Seferde veya padişah başka bir yere gideceği zaman otağ-ı hümayun iki takım olarak tertip edilirdi. Padişah bir konak yerindeyken ikinci otağ, bir sonraki konakta hazır edilirdi. Otağ-ı Hümayunun sefere hazırlanması, yeniçeri ağasının kontrolünde, “otakçıbaşı” tarafından yapılırdı. Sefer tuğlarının dikilmesinden sonra rikap ağaları, İstanbul’da bulunan dergahların şeyhleriyle birlikte Sultanahmet Meydanındaki çadır mehterleri ocağında bulunan otağ-ı hümayunu, dua ve ilahilerle kaldırıp babüssaade önüne getirirler, burada önceden dikilmiş tuğlarla birlikte yine dua ve tekbirlerle alıp, sayıları 400-700 arasındaki çadır mehterleri alayıyla, sefer Anadolu yönünde ise Üsküdar, Doğancılar meydanına, Avrupa yönünde ise Davutpaşa sahrasına kurarlardı. Böylelikle bütün İstanbul halkı seferin nereye olduğunu anlardı. Otağın, konak mahallinin en güzel manzaralı yerine kurulmasına itina edilirdi. Yerin seçilmesi konakçıbaşının vazifesiydi. Konakçıbaşının rütbesi, beylerbeyi, sancak beyi ve kapıcıbaşı payesinde idi. Muharebe meydanına gelindiğinde, otağ-ı hümayunun kurulması esnasında orduda bulunan toplar ve yeniçerilerin tüfekleriyle üç defa ateş ederek selamlamaları adetti. Sefer müddetince, mehterhane tarafından ikindi nevbeti vurulurken, otağın giriş kapısının perdesi açık tutulurdu. Burada konakçı ve otakçı nöbet tutarlardı ve nevbet vurulması bittikten sonra mehterhanenin yaptığı duaya katılırlardı.

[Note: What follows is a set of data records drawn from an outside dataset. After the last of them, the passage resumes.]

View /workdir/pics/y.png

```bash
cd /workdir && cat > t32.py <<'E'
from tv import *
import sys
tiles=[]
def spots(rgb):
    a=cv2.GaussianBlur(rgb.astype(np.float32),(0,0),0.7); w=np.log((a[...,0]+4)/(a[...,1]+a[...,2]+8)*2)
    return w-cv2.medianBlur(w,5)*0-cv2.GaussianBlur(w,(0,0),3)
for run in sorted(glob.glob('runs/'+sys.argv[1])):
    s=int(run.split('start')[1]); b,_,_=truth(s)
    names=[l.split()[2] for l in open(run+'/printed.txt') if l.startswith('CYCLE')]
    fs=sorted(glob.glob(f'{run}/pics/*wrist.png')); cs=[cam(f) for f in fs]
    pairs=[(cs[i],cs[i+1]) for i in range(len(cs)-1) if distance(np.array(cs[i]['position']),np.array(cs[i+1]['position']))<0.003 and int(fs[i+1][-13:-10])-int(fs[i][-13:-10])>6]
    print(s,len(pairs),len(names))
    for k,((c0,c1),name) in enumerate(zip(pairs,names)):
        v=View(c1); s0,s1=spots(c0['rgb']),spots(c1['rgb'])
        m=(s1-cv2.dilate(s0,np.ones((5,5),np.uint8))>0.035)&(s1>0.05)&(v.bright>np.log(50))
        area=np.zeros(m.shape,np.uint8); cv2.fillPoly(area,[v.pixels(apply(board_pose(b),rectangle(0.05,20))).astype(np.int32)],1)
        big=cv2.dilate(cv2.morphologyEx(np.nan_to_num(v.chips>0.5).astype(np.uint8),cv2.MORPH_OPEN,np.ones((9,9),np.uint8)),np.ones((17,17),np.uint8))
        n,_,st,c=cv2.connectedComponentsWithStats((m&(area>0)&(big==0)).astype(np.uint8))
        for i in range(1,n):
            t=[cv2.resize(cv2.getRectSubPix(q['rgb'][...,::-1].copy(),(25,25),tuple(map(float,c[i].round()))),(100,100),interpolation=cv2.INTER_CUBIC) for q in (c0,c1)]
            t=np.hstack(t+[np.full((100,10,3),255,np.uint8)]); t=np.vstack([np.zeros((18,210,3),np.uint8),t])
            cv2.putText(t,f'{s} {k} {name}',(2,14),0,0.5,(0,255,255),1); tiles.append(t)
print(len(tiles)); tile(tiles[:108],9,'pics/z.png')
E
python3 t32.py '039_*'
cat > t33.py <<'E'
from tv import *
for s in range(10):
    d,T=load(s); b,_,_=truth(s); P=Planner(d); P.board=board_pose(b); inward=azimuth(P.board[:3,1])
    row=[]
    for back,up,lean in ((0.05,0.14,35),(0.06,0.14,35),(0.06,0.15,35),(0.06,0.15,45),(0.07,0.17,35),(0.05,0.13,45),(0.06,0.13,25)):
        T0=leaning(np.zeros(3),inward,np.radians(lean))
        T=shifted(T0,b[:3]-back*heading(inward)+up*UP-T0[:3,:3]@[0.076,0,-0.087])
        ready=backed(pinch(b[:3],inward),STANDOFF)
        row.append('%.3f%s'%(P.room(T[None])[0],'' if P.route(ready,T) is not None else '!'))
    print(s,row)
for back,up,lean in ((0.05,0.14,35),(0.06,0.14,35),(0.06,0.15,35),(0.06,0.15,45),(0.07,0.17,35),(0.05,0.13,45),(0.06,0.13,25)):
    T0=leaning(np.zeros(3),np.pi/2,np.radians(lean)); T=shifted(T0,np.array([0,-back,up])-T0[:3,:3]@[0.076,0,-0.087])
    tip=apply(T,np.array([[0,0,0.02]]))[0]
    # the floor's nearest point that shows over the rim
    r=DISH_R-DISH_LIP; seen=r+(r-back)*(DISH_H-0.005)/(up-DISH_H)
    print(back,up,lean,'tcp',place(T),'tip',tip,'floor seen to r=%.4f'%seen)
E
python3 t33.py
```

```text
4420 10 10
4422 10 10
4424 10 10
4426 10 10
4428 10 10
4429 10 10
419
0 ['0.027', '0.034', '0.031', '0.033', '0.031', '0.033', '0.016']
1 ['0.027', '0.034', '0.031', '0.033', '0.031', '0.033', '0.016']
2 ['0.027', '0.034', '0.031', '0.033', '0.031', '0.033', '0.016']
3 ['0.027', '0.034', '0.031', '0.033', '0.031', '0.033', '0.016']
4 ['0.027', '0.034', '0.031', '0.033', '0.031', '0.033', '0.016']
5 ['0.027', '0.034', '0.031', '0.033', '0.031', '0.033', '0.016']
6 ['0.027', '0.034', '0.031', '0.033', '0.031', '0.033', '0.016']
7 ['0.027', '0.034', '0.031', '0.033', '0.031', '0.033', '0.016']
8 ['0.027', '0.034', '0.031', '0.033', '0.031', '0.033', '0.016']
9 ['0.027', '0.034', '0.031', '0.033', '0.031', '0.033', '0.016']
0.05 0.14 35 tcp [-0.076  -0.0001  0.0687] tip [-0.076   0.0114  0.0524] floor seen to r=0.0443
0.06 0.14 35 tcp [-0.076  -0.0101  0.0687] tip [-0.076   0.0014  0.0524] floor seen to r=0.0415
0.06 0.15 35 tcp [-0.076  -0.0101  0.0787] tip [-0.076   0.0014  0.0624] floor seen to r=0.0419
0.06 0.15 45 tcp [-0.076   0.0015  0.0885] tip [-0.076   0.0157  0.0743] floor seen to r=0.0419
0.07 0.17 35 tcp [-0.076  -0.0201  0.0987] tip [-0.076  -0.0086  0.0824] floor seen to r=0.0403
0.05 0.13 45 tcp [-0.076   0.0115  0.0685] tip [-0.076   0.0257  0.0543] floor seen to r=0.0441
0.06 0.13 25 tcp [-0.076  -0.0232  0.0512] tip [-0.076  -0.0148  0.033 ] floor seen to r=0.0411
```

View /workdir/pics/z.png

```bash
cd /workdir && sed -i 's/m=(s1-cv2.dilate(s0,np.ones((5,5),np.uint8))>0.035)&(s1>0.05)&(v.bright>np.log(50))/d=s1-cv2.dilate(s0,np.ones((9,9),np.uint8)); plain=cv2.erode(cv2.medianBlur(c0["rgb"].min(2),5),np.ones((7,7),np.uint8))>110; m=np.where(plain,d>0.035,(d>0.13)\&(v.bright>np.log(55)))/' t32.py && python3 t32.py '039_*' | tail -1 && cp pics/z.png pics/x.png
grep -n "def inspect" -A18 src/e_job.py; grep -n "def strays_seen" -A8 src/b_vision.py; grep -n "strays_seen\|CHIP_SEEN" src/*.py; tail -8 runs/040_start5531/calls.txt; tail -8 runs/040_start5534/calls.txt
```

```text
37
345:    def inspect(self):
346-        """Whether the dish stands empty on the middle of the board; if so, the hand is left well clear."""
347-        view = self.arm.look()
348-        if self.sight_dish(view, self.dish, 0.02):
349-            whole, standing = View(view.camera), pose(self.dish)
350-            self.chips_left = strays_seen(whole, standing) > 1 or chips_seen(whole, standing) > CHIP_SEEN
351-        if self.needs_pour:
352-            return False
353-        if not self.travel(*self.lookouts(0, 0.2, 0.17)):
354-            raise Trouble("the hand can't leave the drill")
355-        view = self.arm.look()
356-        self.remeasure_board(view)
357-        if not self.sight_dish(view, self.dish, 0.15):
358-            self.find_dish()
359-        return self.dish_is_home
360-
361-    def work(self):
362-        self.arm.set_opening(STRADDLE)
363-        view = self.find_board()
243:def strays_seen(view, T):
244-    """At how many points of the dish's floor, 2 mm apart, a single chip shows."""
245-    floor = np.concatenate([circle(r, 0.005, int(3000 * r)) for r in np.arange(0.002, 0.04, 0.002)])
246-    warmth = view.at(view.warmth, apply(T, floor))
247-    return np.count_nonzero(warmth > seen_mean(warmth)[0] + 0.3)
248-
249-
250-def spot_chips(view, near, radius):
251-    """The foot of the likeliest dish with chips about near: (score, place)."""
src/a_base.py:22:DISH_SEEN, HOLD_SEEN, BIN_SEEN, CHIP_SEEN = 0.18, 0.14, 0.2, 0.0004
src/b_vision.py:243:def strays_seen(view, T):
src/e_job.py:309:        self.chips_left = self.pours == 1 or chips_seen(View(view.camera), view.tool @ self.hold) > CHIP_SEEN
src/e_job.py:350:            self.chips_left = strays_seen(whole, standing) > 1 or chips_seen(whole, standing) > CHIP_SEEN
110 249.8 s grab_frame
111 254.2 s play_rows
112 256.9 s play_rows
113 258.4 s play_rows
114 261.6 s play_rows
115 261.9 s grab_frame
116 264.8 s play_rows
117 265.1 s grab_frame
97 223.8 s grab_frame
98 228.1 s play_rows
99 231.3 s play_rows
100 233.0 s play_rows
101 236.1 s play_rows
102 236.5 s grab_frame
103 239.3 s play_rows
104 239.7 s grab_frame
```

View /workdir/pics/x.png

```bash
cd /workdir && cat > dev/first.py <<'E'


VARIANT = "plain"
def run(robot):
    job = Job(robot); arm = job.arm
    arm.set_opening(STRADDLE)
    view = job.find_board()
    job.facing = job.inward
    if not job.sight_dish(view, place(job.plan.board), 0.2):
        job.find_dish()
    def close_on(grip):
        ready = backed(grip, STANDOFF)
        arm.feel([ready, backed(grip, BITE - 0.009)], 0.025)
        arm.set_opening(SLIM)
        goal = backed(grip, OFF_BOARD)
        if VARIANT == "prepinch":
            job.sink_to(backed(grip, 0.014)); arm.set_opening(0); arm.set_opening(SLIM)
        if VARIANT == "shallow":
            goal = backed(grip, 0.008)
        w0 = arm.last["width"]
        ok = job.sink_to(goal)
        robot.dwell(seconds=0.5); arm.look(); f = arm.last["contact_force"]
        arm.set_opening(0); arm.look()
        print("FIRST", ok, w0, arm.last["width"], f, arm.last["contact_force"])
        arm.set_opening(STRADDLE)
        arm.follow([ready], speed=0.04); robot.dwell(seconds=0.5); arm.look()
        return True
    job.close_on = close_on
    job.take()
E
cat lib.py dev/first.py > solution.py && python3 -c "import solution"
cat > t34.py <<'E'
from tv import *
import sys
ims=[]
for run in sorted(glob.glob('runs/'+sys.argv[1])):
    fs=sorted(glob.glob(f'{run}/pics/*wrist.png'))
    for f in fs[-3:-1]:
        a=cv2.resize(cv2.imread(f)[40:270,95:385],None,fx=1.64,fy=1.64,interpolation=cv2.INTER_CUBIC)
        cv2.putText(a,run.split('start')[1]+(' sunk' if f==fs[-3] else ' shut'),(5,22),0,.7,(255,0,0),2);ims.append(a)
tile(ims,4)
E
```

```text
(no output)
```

      Padişah otağları pamuk ipliğinden dokunmuş kumaşlarla yapılır ve kırmızı renkte olurdu. Şehzade, vezir ve beylerbeyi de kırmızı çadır kurabilirdi ancak, esas kırmızı çadır padişaha mahustur.  Avusturya Seferi esnasında Kanuni Sultan Süleyman’ın çadırı kaynaklarda şöyle anlatılır: “çeşit çeşit boyalarla sanatkarane bir tarzda nakışlarla süslenmiş, yüksek divanhaneli çadırlardan meydana gelmiş otağın zemini, o zaman kadar görülmemiş tarzda dokunmuş ipek halılar ve kilimlerle döşenmişti.”
     Padişahlar sefere bizzat gitmezlerse otağlarını, sefere memur olan serdar-ı ekreme verirlerdi. Zigetvar Seferi sırasında Kanuni Sultan Süleyman’ın otağı olan çadır, Sultan 3.Murat tarafından sefere giden sadarazam ve serdar-ı ekrem Sinan Paşaya verilmiş, daha sonra da aynı otağ Satırcı Mehmet Paşa tarafından Macaristan Seferi esnasında kullanılmıştı.
     Otağ-ı hümayunların dikilmesi ise otağ-geran-ı hassa denilen sanatkarların vazifesidir.  Dört bölükten ibaret olan hayme ve çadır mehterlerinden ayrı olarak yedi kişiydiler. Ayrıca hayme-düzân denilen çadır dikiciler ve nakış-düzân denilen nakışcılar gibi sanatkarlarda otağ imalinde çalışırlardı.